Cabelos brancos, calvos; uma conversa que não se interrompe, onde se ouve com freqüência nomes como Francisco Alves, Orlando Silva, Carmen e Aurora Miranda, Gastão Formenti, Mario Reis, Paraguassú, Castro Barbosa, Carlos Galhardo. Pelo chão, pelos bancos, algumas pilhas de discos, capas amareladas, todos em 78 rotações por minuto. Passam de mão em mão, comentados sempre carinhosamente. Neste pedaço do Pateo, o tempo parou bem antes dos acordes dissonantes da bossa-nova obrigassem os tímpanos a novos exercícios de sensibilidade. Todas as terças-feiras, das 13 às 17 horas, esses apaixonados pelo passado musical brasileiro se reúnem para trocar, vender, comentar, para se sentirem vivos. Homens aposentados entre os 60 e 70 anos. Entre eles, Alberto Augusto Martins, o 'seu' Nenê, dono de 11 mil discos colecionados desde 1947, que se aposentou em 1978 depois de haver passado 37 anos no balcão da pizzaria que montara com seus irmãos.
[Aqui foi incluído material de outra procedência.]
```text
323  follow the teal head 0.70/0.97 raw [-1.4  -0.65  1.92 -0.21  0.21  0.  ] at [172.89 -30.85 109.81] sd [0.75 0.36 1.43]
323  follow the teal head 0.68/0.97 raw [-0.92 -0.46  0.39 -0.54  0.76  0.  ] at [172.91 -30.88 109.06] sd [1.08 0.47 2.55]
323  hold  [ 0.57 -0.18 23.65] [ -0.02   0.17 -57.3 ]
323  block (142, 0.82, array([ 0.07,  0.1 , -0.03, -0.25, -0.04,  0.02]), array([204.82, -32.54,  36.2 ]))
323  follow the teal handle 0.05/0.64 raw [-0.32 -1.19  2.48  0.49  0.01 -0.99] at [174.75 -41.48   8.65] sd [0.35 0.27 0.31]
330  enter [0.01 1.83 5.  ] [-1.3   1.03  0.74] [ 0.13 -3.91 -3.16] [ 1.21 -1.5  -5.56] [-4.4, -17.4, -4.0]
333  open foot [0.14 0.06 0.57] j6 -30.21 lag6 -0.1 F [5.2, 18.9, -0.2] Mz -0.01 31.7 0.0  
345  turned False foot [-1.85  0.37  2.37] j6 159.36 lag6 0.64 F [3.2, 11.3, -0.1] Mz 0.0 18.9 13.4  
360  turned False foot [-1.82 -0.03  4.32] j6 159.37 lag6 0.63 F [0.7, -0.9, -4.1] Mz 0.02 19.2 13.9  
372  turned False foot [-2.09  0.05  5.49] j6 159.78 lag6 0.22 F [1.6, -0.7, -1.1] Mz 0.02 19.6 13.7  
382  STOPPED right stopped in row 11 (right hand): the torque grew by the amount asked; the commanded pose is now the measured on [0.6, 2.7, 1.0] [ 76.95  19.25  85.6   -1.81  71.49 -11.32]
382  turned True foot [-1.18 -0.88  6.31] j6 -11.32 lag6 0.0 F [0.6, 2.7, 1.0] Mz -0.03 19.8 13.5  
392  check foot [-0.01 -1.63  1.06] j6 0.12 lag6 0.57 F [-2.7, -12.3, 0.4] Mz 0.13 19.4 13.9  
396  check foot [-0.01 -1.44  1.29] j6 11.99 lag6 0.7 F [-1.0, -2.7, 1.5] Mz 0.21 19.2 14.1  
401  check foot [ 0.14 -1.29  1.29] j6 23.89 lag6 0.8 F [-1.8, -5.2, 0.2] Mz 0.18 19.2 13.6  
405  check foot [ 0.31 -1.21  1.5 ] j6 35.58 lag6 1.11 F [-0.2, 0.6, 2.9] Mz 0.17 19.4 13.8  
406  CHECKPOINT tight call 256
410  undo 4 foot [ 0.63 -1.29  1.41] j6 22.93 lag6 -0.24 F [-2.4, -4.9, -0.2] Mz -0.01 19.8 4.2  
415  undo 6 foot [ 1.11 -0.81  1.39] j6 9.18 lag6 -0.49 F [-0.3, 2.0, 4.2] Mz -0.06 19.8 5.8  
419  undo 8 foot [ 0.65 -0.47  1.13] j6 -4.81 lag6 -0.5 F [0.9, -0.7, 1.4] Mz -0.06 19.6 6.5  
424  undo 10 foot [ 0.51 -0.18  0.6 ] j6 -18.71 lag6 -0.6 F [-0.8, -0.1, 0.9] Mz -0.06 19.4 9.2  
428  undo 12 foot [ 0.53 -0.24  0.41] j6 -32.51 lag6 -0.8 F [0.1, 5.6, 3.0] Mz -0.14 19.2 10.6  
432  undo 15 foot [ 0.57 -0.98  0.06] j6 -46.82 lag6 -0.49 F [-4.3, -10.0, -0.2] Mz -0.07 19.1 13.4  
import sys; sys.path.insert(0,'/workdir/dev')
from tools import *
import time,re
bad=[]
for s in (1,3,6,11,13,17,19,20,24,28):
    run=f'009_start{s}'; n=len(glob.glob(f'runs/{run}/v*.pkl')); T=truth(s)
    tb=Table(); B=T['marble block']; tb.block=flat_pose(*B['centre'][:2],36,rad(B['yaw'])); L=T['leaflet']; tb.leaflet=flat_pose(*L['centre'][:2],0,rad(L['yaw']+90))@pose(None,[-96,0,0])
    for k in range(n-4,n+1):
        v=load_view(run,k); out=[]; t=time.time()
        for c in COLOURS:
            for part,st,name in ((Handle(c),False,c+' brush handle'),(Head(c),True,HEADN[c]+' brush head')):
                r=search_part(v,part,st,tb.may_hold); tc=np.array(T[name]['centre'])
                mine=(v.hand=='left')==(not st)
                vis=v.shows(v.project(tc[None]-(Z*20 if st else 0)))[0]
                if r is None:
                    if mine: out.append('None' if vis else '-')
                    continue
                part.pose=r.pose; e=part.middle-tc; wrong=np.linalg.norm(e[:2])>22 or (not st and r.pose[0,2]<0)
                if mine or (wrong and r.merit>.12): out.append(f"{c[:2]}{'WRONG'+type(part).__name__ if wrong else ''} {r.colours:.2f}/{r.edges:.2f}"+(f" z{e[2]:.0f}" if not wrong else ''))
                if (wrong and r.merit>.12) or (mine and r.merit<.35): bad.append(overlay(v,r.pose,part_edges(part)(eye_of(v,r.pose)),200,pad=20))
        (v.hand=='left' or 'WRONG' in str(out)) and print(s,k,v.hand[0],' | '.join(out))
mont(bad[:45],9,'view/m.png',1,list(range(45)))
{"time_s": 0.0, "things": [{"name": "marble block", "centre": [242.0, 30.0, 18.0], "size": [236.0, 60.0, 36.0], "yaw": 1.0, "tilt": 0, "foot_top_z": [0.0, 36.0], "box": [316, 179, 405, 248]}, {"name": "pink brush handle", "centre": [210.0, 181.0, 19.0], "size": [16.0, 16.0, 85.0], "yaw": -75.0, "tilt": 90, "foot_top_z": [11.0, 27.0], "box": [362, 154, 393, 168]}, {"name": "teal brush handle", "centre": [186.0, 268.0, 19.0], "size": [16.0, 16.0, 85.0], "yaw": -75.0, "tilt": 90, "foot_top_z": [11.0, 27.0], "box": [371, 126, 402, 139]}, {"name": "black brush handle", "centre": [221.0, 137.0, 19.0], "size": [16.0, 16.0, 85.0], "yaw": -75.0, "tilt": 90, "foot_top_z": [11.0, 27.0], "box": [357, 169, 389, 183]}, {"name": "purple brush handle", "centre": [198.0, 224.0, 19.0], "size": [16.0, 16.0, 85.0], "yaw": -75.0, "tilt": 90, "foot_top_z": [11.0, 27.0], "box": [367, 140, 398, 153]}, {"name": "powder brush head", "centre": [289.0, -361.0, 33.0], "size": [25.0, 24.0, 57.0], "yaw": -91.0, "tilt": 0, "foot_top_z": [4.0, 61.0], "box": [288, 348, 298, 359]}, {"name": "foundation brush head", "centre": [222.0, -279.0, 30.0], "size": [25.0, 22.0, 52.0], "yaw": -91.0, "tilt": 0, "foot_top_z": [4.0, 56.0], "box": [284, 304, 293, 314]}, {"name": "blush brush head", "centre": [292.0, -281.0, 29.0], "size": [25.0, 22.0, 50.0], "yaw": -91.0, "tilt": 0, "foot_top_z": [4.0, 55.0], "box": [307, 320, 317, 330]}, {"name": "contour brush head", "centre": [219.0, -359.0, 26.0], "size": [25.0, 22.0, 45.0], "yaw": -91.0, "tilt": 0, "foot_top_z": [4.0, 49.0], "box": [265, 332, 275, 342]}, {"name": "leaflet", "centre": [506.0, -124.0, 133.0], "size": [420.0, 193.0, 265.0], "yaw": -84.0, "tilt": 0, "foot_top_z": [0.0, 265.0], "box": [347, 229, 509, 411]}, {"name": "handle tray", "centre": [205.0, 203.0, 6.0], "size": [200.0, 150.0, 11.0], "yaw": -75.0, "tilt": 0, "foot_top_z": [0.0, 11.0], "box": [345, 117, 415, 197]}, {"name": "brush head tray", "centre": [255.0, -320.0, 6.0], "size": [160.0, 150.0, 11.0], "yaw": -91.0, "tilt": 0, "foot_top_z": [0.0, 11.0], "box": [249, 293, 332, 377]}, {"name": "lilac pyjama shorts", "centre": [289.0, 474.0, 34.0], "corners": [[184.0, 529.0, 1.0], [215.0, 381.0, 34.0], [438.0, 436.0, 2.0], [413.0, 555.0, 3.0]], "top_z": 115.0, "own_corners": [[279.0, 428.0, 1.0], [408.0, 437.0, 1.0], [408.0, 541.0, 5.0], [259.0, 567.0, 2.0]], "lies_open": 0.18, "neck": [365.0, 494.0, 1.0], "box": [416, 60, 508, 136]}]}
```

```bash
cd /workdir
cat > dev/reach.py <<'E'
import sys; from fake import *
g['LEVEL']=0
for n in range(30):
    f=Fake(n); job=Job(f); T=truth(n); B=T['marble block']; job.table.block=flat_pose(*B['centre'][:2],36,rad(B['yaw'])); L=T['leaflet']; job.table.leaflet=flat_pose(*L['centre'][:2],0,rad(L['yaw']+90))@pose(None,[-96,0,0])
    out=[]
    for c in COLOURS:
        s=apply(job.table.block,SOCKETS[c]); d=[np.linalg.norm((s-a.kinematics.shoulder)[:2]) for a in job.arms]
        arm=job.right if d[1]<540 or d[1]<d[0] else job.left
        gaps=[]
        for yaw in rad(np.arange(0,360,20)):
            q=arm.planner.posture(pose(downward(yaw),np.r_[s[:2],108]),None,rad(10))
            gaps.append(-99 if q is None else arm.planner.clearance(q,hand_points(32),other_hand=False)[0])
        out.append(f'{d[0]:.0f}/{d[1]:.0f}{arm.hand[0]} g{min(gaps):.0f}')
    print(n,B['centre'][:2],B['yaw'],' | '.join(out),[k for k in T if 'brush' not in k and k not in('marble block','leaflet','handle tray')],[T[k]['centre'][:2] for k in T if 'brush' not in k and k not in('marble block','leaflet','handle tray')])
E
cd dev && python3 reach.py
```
'Seu' Nenê vai todas as terças ao Pateo do Collegio, assim como Francisco Martins, que é surdo, o primeiro a comercializar discos de 78 rpm em São Paulo; ou como Antonio Petti, ex-radialista que já exaltou muito a Velha Guarda em seus programas na Radio Cometa, com seus estúdios ali na Rua Venceslau Brás; como o grandalhão Roberto Gambardella, gerente da Casa Lomuto, que fica no 6o. andar do número 5 do Pateo do Collegio - nome em homenagem ao regente de orquestra argentino Francisco Lamuto, do qual o proprietário é fã ardoroso; como Alberto Guimarães, um admirador extremado de Carlos Gardel; como o emocionado e loquaz Antonio de Pádua Reis, advogado e também ex-radialista; como o comerciante José Pereira - 'Eu passo aqui p'ra relembrar, p'ra conversar, porque continuo trabalhando, não sou aposentado'; como Roberto Braga - parece o mais antigo de todos, tendo nascido em 1911.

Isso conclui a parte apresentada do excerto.